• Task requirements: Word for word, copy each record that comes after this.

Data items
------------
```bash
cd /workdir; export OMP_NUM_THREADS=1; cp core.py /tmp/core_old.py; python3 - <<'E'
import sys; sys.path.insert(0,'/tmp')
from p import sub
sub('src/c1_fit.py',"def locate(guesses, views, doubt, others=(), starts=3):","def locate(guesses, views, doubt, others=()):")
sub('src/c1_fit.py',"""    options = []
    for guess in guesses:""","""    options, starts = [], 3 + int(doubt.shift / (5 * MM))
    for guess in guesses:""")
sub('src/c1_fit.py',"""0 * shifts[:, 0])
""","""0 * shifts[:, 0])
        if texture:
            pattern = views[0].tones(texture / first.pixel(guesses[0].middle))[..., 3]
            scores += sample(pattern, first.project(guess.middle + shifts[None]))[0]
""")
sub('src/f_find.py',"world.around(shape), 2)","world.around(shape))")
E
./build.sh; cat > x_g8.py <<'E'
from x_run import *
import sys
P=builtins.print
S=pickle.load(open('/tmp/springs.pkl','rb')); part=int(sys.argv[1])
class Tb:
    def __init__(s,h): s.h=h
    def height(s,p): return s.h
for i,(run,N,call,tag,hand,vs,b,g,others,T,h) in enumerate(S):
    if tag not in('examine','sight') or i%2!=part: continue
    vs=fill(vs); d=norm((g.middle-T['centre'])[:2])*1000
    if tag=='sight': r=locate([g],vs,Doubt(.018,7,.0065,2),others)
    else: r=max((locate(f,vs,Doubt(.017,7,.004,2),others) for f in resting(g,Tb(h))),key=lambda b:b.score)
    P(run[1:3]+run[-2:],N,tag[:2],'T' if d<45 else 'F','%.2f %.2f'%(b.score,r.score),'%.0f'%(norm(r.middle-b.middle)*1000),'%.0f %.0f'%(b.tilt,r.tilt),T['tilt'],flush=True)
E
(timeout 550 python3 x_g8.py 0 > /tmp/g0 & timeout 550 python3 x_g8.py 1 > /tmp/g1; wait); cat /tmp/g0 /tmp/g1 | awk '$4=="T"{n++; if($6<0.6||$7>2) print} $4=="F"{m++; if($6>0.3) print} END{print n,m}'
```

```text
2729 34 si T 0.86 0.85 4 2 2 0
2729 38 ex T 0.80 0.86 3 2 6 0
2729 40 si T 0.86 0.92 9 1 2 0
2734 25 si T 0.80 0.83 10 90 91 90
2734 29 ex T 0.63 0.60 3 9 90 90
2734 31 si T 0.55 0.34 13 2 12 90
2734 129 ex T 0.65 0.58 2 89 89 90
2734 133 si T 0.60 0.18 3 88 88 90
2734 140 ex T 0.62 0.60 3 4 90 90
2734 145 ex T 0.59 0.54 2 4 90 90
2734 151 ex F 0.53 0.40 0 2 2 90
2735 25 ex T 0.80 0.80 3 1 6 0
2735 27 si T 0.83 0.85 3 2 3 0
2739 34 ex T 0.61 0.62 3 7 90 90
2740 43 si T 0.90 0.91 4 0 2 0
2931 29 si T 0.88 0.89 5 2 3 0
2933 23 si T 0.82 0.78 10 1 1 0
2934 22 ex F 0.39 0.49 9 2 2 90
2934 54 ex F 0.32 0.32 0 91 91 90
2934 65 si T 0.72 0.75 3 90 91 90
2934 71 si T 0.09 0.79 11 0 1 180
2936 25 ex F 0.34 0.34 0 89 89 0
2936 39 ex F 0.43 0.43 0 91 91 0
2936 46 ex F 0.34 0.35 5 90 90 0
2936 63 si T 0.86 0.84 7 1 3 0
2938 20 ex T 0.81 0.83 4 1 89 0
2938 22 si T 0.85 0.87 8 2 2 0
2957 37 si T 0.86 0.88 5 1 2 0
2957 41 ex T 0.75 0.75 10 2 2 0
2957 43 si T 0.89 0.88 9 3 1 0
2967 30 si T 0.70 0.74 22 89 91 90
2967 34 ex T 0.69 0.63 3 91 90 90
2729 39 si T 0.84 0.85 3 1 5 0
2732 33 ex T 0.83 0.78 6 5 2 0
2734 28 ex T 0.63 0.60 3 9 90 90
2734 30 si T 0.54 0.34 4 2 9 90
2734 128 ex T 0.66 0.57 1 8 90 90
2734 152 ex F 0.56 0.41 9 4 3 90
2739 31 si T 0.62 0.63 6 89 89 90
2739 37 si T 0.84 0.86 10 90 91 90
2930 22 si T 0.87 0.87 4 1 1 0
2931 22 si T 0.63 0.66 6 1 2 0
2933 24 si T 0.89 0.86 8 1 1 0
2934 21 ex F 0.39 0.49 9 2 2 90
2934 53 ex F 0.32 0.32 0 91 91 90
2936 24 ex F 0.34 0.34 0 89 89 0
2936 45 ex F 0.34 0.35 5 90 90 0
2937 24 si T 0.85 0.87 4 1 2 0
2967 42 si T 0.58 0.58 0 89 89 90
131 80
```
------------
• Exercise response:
```bash
cd /workdir; export OMP_NUM_THREADS=1; cp core.py /tmp/core_old.py; python3 - <<'E'
import sys; sys.path.insert(0,'/tmp')
from p import sub
sub('src/c1_fit.py',"def locate(guesses, views, doubt, others=(), starts=3):","def locate(guesses, views, doubt, others=()):")
sub('src/c1_fit.py',"""    options = []
    for guess in guesses:""","""    options, starts = [], 3 + int(doubt.shift / (5 * MM))
    for guess in guesses:""")
sub('src/c1_fit.py',"""0 * shifts[:, 0])
""","""0 * shifts[:, 0])
        if texture:
            pattern = views[0].tones(texture / first.pixel(guesses[0].middle))[..., 3]
            scores += sample(pattern, first.project(guess.middle + shifts[None]))[0]
""")
sub('src/f_find.py',"world.around(shape), 2)","world.around(shape))")
E
./build.sh; cat > x_g8.py <<'E'
from x_run import *
import sys
P=builtins.print
S=pickle.load(open('/tmp/springs.pkl','rb')); part=int(sys.argv[1])
class Tb:
    def __init__(s,h): s.h=h
    def height(s,p): return s.h
for i,(run,N,call,tag,hand,vs,b,g,others,T,h) in enumerate(S):
    if tag not in('examine','sight') or i%2!=part: continue
    vs=fill(vs); d=norm((g.middle-T['centre'])[:2])*1000
    if tag=='sight': r=locate([g],vs,Doubt(.018,7,.0065,2),others)
    else: r=max((locate(f,vs,Doubt(.017,7,.004,2),others) for f in resting(g,Tb(h))),key=lambda b:b.score)
    P(run[1:3]+run[-2:],N,tag[:2],'T' if d<45 else 'F','%.2f %.2f'%(b.score,r.score),'%.0f'%(norm(r.middle-b.middle)*1000),'%.0f %.0f'%(b.tilt,r.tilt),T['tilt'],flush=True)
E
(timeout 550 python3 x_g8.py 0 > /tmp/g0 & timeout 550 python3 x_g8.py 1 > /tmp/g1; wait); cat /tmp/g0 /tmp/g1 | awk '$4=="T"{n++; if($6<0.6||$7>2) print} $4=="F"{m++; if($6>0.3) print} END{print n,m}'
```

```text
2729 34 si T 0.86 0.85 4 2 2 0
2729 38 ex T 0.80 0.86 3 2 6 0
2729 40 si T 0.86 0.92 9 1 2 0
2734 25 si T 0.80 0.83 10 90 91 90
2734 29 ex T 0.63 0.60 3 9 90 90
2734 31 si T 0.55 0.34 13 2 12 90
2734 129 ex T 0.65 0.58 2 89 89 90
2734 133 si T 0.60 0.18 3 88 88 90
2734 140 ex T 0.62 0.60 3 4 90 90
2734 145 ex T 0.59 0.54 2 4 90 90
2734 151 ex F 0.53 0.40 0 2 2 90
2735 25 ex T 0.80 0.80 3 1 6 0
2735 27 si T 0.83 0.85 3 2 3 0
2739 34 ex T 0.61 0.62 3 7 90 90
2740 43 si T 0.90 0.91 4 0 2 0
2931 29 si T 0.88 0.89 5 2 3 0
2933 23 si T 0.82 0.78 10 1 1 0
2934 22 ex F 0.39 0.49 9 2 2 90
2934 54 ex F 0.32 0.32 0 91 91 90
2934 65 si T 0.72 0.75 3 90 91 90
2934 71 si T 0.09 0.79 11 0 1 180
2936 25 ex F 0.34 0.34 0 89 89 0
2936 39 ex F 0.43 0.43 0 91 91 0
2936 46 ex F 0.34 0.35 5 90 90 0
2936 63 si T 0.86 0.84 7 1 3 0
2938 20 ex T 0.81 0.83 4 1 89 0
2938 22 si T 0.85 0.87 8 2 2 0
2957 37 si T 0.86 0.88 5 1 2 0
2957 41 ex T 0.75 0.75 10 2 2 0
2957 43 si T 0.89 0.88 9 3 1 0
2967 30 si T 0.70 0.74 22 89 91 90
2967 34 ex T 0.69 0.63 3 91 90 90
2729 39 si T 0.84 0.85 3 1 5 0
2732 33 ex T 0.83 0.78 6 5 2 0
2734 28 ex T 0.63 0.60 3 9 90 90
2734 30 si T 0.54 0.34 4 2 9 90
2734 128 ex T 0.66 0.57 1 8 90 90
2734 152 ex F 0.56 0.41 9 4 3 90
2739 31 si T 0.62 0.63 6 89 89 90
2739 37 si T 0.84 0.86 10 90 91 90
2930 22 si T 0.87 0.87 4 1 1 0
2931 22 si T 0.63 0.66 6 1 2 0
2933 24 si T 0.89 0.86 8 1 1 0
2934 21 ex F 0.39 0.49 9 2 2 90
2934 53 ex F 0.32 0.32 0 91 91 90
2936 24 ex F 0.34 0.34 0 89 89 0
2936 45 ex F 0.34 0.35 5 90 90 0
2937 24 si T 0.85 0.87 4 1 2 0
2967 42 si T 0.58 0.58 0 89 89 90
131 80
```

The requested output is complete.